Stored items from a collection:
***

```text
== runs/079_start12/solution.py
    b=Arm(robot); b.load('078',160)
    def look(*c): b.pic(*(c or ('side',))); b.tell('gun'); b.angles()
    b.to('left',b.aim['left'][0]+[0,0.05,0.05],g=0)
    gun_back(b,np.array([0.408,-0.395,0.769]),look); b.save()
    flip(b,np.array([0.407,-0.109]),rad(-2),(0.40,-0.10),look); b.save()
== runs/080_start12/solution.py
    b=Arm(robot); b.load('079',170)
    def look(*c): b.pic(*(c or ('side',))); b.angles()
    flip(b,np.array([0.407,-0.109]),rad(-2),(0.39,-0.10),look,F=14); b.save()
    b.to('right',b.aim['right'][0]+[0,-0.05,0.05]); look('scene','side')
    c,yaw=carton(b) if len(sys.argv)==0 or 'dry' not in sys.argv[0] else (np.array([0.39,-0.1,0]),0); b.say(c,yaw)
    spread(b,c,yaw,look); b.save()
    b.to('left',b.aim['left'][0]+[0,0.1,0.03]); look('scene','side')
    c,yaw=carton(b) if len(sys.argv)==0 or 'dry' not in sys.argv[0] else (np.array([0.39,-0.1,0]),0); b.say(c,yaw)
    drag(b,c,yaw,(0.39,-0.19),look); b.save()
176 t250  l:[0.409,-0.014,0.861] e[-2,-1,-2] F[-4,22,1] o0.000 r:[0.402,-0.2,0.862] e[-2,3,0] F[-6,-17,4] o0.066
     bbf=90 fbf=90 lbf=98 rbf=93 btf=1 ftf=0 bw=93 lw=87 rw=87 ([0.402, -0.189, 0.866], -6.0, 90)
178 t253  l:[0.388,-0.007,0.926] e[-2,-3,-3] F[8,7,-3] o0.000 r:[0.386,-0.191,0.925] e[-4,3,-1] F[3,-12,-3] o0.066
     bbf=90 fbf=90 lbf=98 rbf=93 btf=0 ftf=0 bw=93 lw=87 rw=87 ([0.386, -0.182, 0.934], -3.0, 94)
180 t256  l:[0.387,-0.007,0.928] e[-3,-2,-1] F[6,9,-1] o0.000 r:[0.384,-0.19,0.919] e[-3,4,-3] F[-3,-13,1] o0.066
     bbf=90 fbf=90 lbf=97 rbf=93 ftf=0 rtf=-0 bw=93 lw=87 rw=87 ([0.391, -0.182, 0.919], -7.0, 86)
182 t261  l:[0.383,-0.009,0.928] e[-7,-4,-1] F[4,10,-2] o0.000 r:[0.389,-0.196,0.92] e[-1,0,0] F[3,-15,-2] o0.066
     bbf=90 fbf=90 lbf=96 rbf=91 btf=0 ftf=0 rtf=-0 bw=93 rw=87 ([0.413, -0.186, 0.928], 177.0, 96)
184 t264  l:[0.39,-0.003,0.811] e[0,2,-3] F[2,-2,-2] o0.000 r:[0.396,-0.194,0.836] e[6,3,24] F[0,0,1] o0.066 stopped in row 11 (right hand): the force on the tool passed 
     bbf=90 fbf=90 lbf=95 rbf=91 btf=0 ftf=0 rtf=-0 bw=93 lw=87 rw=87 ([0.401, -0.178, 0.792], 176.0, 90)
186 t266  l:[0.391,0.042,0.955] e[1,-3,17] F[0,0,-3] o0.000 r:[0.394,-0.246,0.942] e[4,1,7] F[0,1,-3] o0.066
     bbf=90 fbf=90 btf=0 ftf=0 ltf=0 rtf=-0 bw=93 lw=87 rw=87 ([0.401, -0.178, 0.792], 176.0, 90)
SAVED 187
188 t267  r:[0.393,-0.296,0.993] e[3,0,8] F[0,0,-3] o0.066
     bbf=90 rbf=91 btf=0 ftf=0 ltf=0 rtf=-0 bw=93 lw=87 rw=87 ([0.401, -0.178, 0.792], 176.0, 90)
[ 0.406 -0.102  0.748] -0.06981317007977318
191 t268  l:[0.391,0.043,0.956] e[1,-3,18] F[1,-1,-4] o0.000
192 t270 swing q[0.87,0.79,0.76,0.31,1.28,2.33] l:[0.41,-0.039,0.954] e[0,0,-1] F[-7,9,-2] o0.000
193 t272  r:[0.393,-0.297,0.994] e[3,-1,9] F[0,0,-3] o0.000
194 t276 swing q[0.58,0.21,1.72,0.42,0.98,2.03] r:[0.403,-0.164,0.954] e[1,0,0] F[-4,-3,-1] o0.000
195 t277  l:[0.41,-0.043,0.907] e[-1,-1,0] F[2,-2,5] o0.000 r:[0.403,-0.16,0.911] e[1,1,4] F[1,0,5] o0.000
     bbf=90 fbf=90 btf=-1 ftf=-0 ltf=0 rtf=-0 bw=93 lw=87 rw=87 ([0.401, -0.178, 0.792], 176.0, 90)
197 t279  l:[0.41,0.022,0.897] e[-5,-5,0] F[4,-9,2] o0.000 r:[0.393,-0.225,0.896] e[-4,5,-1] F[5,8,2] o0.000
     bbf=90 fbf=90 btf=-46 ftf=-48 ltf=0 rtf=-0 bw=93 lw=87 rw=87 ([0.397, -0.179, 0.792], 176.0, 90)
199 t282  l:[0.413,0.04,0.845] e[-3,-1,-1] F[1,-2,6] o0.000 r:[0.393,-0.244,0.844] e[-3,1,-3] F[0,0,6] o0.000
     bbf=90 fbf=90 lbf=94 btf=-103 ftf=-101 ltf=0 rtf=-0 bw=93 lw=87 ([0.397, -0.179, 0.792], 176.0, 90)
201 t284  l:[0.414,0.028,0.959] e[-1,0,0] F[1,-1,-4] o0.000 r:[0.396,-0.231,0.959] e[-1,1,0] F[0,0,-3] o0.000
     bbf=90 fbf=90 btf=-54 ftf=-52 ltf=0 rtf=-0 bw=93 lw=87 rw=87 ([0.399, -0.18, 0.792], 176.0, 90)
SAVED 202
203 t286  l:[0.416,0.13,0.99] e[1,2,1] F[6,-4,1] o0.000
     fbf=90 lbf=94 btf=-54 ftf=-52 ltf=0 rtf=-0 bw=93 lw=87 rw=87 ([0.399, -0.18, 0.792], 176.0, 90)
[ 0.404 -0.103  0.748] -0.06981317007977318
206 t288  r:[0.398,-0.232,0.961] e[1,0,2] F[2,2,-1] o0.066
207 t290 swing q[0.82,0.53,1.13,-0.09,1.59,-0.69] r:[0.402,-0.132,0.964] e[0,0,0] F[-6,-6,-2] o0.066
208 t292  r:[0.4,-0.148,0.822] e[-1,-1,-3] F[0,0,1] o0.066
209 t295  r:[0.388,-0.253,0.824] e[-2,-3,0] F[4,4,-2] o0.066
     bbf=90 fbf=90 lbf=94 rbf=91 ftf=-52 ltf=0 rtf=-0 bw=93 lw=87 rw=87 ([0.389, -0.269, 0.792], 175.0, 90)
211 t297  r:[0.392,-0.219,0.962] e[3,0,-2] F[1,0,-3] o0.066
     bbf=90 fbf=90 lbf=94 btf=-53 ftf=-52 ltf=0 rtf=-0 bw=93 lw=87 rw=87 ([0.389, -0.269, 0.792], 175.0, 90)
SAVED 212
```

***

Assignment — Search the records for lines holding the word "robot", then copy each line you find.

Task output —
    b=Arm(robot); b.load('078',160)
    b=Arm(robot); b.load('079',170)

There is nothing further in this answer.